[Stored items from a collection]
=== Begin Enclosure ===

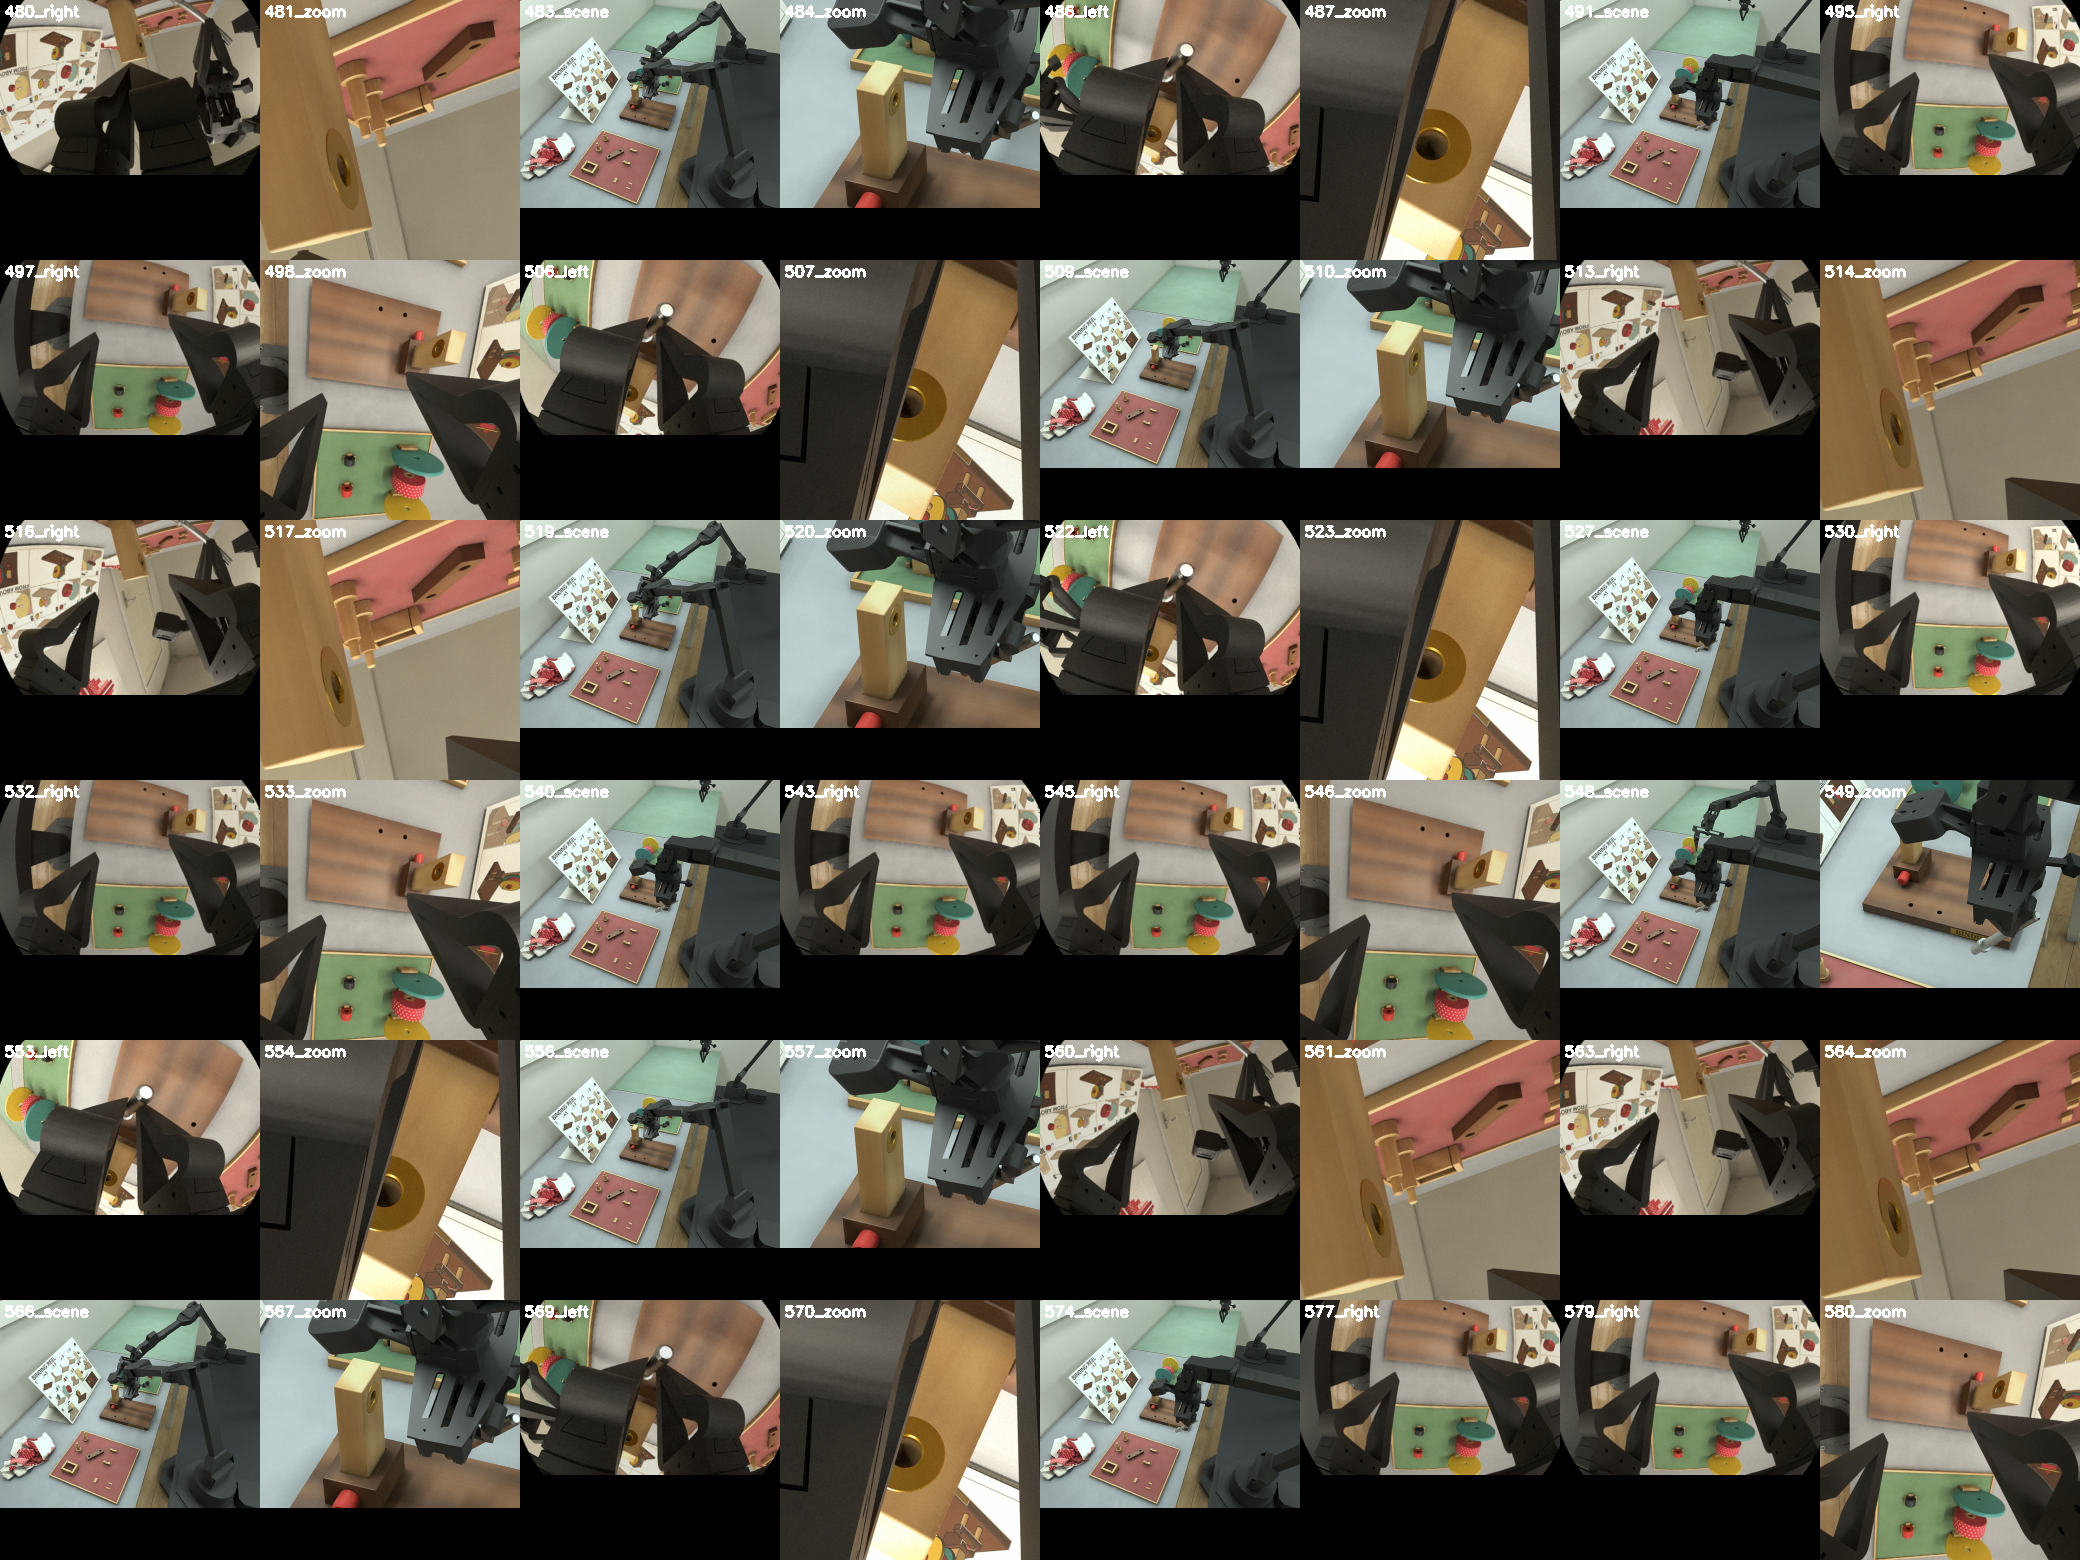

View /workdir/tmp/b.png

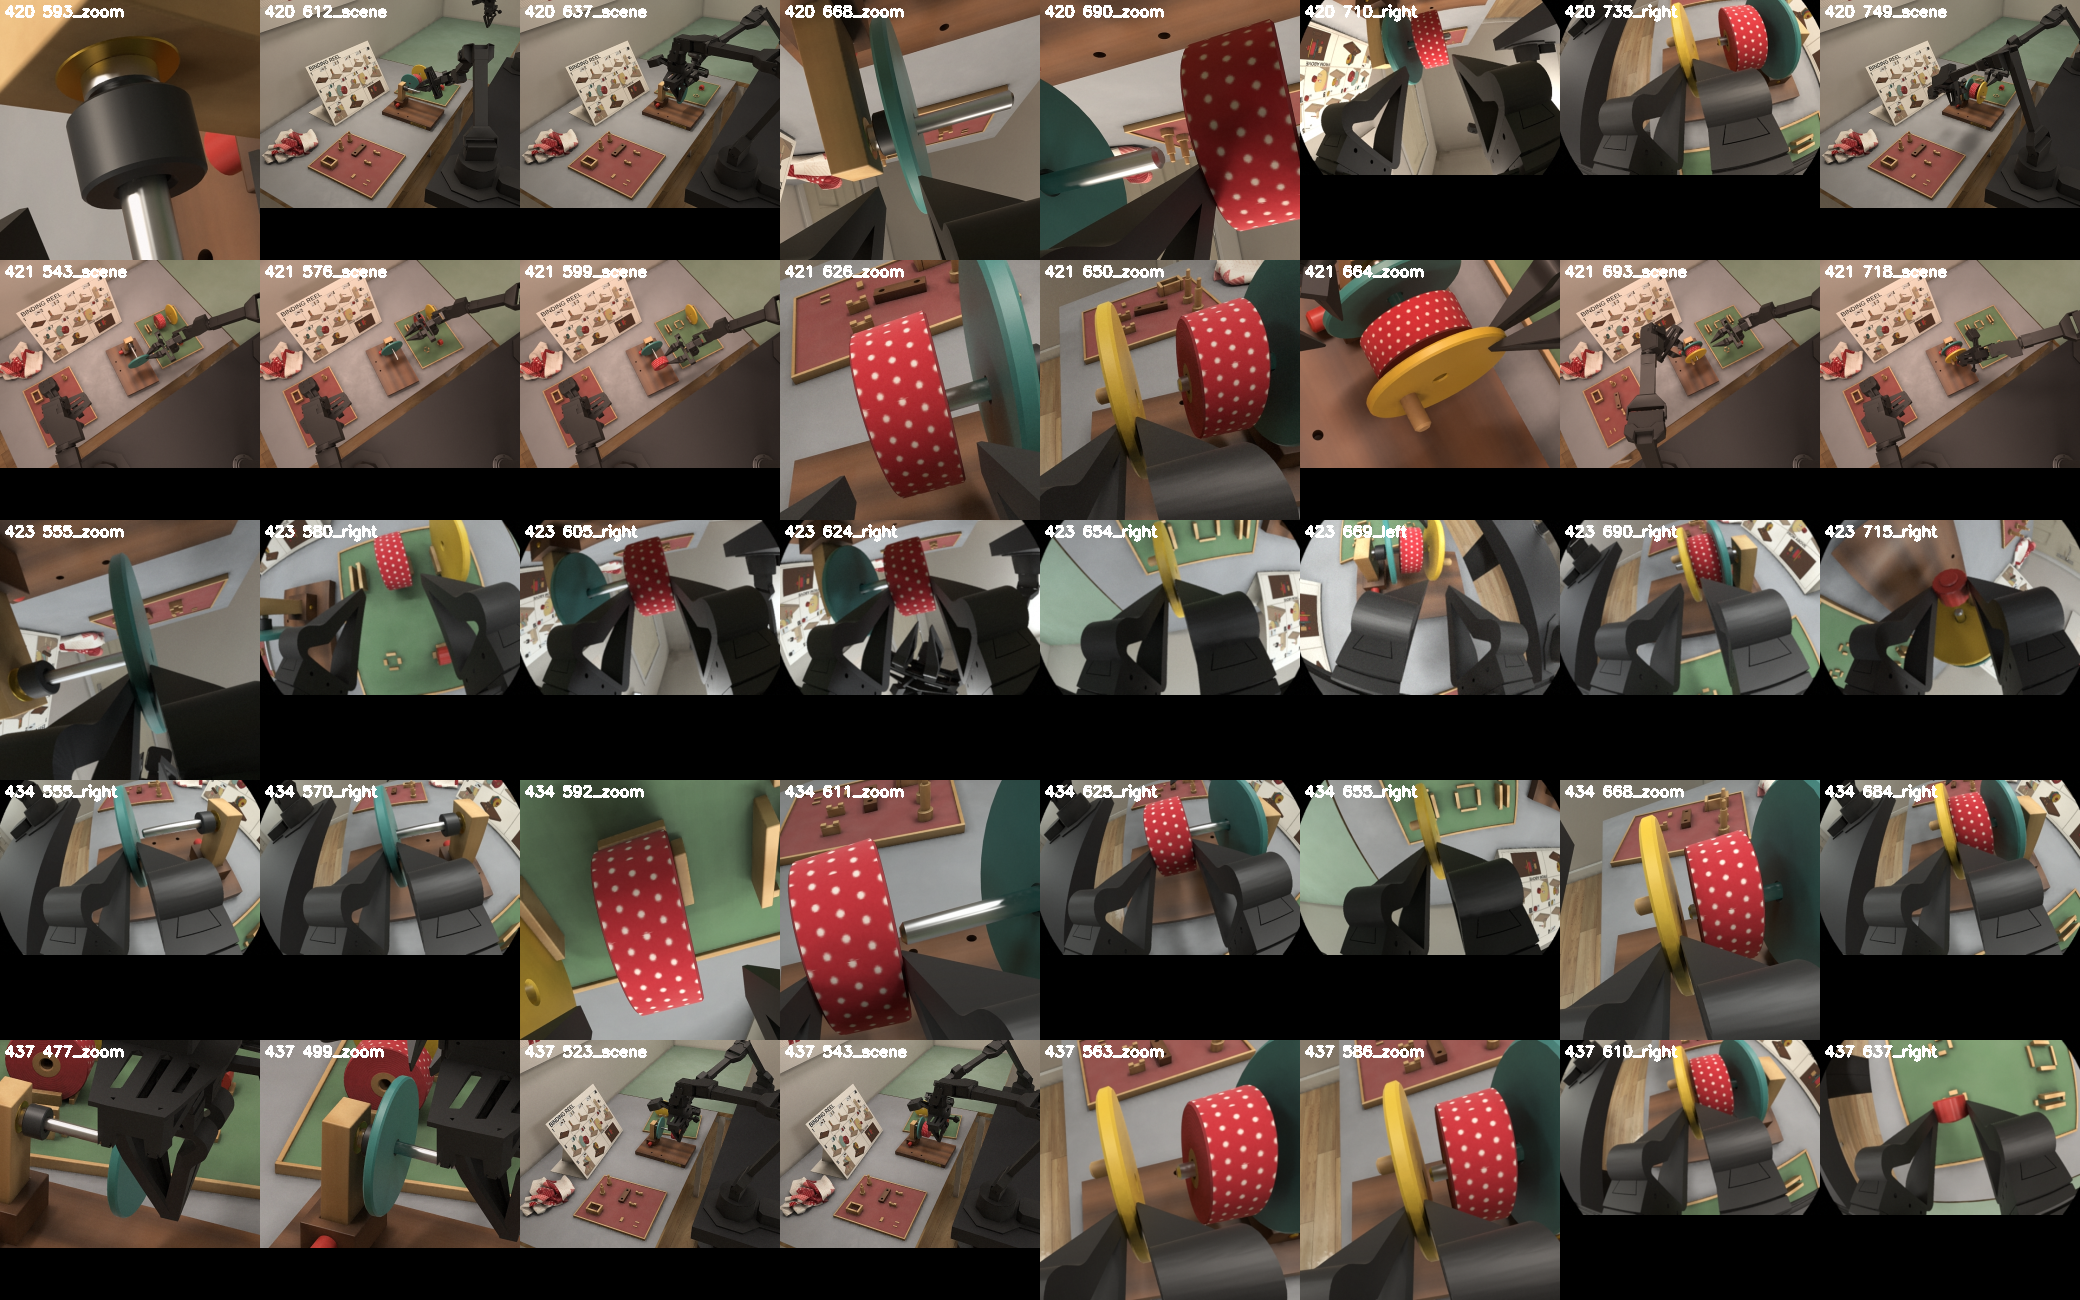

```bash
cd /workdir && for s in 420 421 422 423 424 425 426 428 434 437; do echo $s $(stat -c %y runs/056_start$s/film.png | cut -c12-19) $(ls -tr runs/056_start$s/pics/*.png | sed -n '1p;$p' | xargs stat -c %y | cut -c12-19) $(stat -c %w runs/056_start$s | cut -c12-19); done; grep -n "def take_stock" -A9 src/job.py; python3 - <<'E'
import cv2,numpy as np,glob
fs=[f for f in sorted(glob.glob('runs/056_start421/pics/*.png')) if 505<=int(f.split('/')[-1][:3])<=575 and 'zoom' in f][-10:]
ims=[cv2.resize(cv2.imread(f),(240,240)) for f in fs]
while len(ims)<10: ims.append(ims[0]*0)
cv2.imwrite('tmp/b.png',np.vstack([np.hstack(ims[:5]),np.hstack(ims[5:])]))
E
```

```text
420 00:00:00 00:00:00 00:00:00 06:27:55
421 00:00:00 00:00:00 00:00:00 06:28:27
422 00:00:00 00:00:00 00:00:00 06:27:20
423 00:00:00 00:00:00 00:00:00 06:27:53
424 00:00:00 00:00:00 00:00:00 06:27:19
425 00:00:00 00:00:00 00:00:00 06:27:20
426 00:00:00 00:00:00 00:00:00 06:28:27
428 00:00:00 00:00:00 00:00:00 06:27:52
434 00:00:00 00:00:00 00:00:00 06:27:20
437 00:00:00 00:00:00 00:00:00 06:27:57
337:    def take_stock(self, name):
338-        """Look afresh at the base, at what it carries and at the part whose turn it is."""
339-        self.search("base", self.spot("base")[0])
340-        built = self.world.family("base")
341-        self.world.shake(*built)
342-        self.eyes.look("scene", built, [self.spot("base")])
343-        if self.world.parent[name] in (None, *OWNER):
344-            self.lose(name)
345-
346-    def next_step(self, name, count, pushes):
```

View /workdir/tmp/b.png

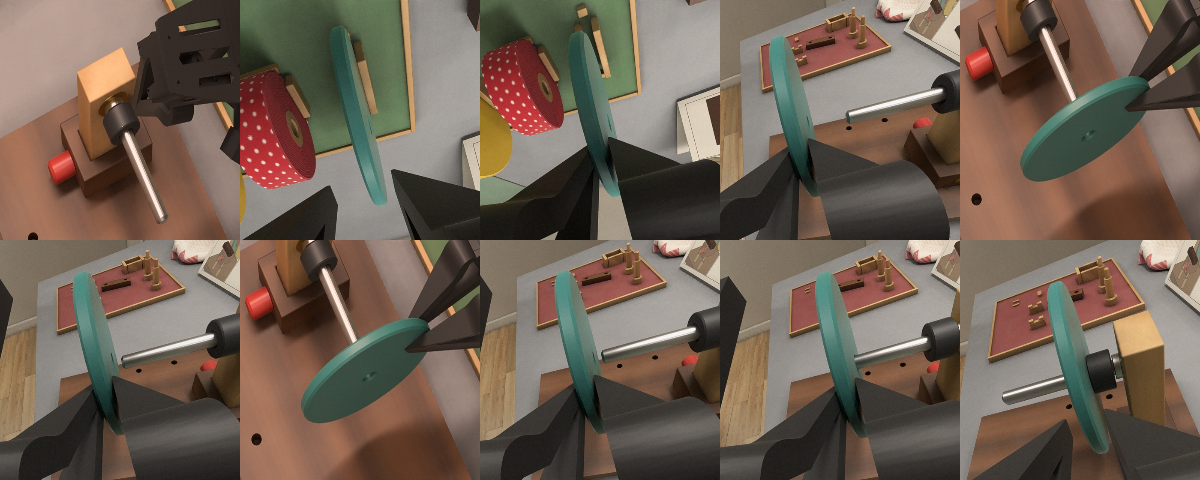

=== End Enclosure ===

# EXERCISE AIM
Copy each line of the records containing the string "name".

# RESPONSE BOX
337:    def take_stock(self, name):
343-        if self.world.parent[name] in (None, *OWNER):
344-            self.lose(name)
346-    def next_step(self, name, count, pushes):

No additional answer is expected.